HERR*SOMMER-夏目

現代ドイツ作家・詩人の紹介を主に・・・

*異国の詩人、ハーフィス : 「西東詩集」 より ②

 

  さて、「西東詩集」の理解には次の三つの視点からみてみるといい。

その①はゲーテが遠い場所、東洋に目を向けたのは何故か、そして異国の詩人ハーフィス(1320-1389)に模範を執ったのは何故かということ。 

 その➁はいくつかの書からなるこの詩集の内実とその区分からの理解。そして、

 その③は詩的様式とその主要な特徴の解明である。
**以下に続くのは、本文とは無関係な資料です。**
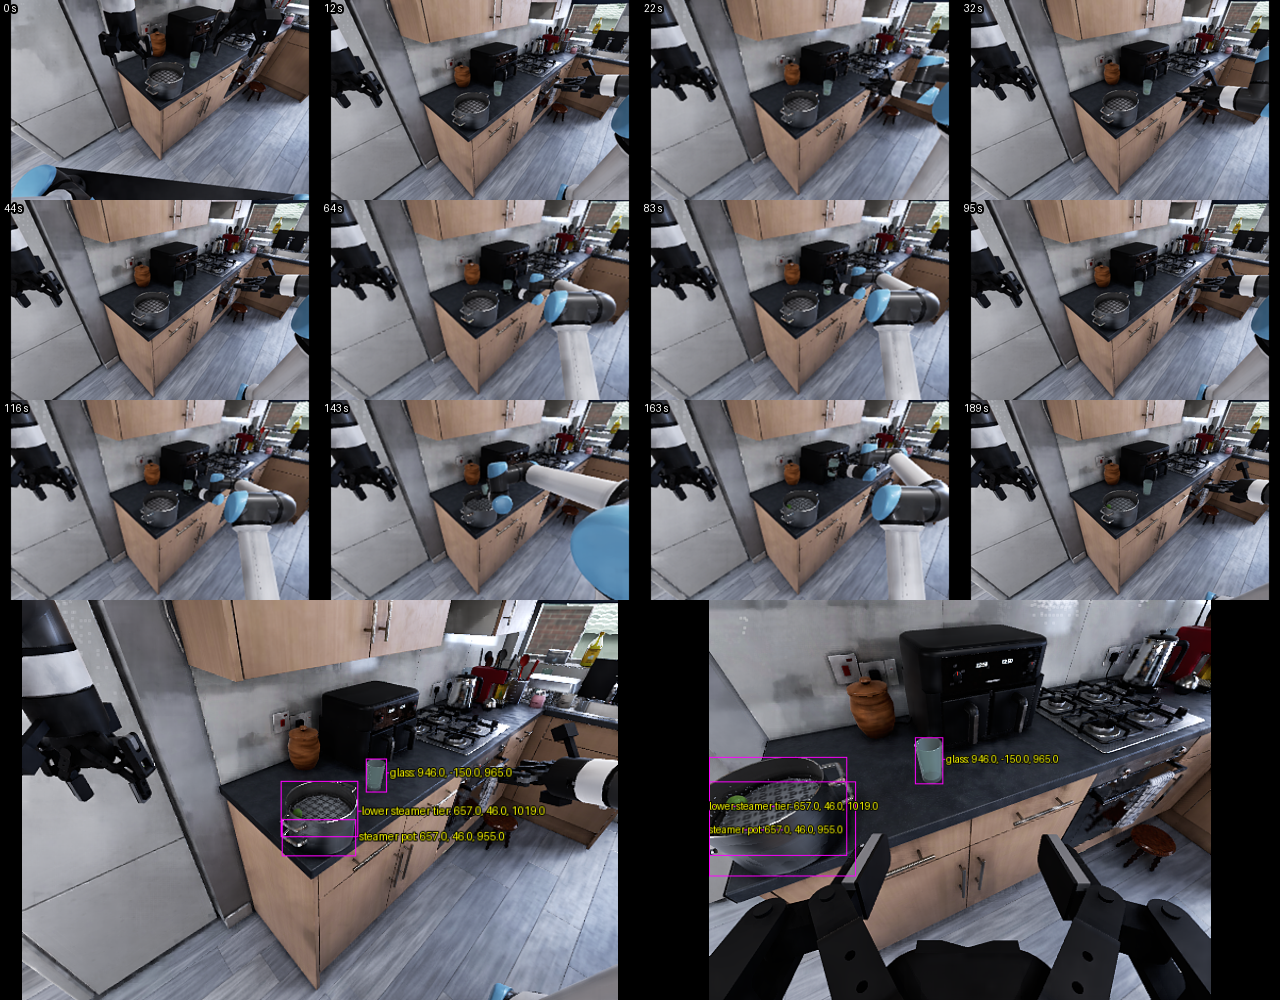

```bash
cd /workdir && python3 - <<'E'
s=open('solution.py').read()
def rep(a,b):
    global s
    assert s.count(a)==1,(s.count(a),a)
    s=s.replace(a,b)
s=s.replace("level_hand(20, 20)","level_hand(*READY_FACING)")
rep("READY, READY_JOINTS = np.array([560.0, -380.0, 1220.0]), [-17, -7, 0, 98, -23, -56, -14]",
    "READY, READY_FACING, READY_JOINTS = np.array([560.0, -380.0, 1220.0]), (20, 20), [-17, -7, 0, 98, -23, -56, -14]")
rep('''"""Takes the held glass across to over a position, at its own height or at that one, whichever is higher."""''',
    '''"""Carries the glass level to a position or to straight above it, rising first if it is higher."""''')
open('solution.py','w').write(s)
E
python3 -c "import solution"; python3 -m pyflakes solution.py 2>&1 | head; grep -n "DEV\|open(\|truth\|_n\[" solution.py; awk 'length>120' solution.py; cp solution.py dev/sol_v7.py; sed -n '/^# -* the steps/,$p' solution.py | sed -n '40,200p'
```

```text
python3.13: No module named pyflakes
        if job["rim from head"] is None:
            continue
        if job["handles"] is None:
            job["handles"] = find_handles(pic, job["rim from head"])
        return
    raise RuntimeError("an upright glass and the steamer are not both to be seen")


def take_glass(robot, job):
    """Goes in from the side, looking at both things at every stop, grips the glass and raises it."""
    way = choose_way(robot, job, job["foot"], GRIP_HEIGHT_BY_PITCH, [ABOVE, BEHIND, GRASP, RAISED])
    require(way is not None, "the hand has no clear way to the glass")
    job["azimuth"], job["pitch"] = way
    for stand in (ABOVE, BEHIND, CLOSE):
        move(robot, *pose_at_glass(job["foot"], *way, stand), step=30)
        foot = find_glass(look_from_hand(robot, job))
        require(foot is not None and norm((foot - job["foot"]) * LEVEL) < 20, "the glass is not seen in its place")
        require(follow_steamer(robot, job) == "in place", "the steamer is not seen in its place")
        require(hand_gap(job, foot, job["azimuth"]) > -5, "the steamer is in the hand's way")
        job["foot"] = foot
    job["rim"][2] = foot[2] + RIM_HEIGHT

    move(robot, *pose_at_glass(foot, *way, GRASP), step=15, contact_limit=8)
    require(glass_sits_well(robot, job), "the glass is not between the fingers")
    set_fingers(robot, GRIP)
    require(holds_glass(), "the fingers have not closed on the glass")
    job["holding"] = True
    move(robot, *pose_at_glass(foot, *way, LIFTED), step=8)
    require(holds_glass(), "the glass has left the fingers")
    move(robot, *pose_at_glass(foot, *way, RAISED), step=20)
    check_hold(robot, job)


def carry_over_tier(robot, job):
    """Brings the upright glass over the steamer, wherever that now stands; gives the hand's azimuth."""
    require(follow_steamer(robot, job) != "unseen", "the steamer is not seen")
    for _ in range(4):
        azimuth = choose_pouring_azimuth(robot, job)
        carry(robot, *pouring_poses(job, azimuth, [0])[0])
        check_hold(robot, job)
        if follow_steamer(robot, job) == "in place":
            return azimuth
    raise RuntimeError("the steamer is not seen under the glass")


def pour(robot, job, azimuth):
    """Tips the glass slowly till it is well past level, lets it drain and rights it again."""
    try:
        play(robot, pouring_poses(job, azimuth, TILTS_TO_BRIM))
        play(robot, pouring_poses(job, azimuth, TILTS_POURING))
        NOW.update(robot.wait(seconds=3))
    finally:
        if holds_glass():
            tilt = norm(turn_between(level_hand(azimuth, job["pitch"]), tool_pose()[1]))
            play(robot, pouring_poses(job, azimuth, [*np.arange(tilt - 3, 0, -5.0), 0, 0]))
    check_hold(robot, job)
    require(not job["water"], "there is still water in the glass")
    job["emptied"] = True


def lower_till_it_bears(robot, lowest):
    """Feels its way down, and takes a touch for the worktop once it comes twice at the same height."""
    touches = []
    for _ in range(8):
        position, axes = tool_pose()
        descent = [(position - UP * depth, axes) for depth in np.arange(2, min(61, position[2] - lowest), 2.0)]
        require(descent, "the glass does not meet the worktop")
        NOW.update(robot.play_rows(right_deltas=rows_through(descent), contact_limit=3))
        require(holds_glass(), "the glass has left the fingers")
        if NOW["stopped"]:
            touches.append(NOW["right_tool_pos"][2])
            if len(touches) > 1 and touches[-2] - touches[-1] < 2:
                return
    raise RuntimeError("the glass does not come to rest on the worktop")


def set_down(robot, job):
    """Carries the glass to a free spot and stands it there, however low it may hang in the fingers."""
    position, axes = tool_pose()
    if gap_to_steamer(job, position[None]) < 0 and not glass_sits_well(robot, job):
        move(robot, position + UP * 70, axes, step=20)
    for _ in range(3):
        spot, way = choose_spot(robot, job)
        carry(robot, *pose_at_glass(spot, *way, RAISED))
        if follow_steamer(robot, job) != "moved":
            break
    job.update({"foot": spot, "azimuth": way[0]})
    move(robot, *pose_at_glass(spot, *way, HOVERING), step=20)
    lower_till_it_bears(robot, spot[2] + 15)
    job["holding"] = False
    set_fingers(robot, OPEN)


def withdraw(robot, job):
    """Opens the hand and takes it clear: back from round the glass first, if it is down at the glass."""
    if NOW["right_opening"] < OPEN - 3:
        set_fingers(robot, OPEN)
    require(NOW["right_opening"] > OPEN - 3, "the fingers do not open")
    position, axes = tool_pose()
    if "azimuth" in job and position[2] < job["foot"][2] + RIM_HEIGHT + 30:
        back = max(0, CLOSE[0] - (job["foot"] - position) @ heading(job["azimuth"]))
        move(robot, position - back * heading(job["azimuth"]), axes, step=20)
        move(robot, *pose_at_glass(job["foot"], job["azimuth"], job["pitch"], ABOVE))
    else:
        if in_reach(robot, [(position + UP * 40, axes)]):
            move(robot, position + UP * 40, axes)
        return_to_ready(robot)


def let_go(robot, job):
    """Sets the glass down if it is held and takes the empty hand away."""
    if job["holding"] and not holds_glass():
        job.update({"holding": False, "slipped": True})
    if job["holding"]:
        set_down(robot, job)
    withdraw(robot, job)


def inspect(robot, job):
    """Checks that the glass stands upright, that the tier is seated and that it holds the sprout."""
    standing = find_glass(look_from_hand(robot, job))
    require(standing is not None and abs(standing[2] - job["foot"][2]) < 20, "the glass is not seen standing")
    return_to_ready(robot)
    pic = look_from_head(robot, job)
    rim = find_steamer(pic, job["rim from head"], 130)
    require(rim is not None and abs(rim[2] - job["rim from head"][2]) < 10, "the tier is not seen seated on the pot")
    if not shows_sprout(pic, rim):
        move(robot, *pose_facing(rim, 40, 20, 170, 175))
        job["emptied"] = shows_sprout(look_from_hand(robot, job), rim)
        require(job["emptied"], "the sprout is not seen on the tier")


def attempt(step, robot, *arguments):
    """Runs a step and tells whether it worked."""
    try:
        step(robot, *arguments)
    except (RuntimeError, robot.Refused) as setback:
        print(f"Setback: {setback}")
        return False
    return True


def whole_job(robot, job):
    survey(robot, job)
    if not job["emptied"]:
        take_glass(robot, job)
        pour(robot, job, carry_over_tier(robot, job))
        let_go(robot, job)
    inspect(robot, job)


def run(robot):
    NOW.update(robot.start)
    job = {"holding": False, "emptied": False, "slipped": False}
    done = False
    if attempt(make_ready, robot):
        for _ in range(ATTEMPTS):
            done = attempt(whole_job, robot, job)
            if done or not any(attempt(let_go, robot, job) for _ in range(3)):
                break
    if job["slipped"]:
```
そして、この三つのどの視点から理解を試みようとするにしても、留意していなければならないのは次の点である。すなわち、「西東詩集」はゲーテ晩年の作だということ、また、東洋主義の立場に立った作だということである。そして、そこから一切の詩篇に共通している体験内実とそこに表示された意識との間の<距離>といったものや、教訓的、比喩的、更には、寓意的な表現形式が何故、執りいれられたかが理解されるであろう。

 順序は前後するが、まず第二の立場として挙げた<内実とその区分>から、見ていくことにしよう。

  すでに述べたように、この詩集は幾つかの書からなっているのだが、そこには二つの中心があり、そして、この二つの書は全作品の担い手でもある。

 一つは詩人、賢者の形姿としてのハーフィス、すなわち、「ハーフィスの書」であり、もう一つは、晩年の恋人の形姿としてのズライカ、すなわち、「ズライカの書」である。ゲーテ私・イッヒichの比喩としてハーフィスを、そして汝・きみDuの比喩としてズライカを歌うのである。こうして出来上がったのが、「ハーフィスの書」であり、「ズライカの書」であるのだが、これはもとより、抒情的告白として歌われた抒情的な世界であることは言うまでもない。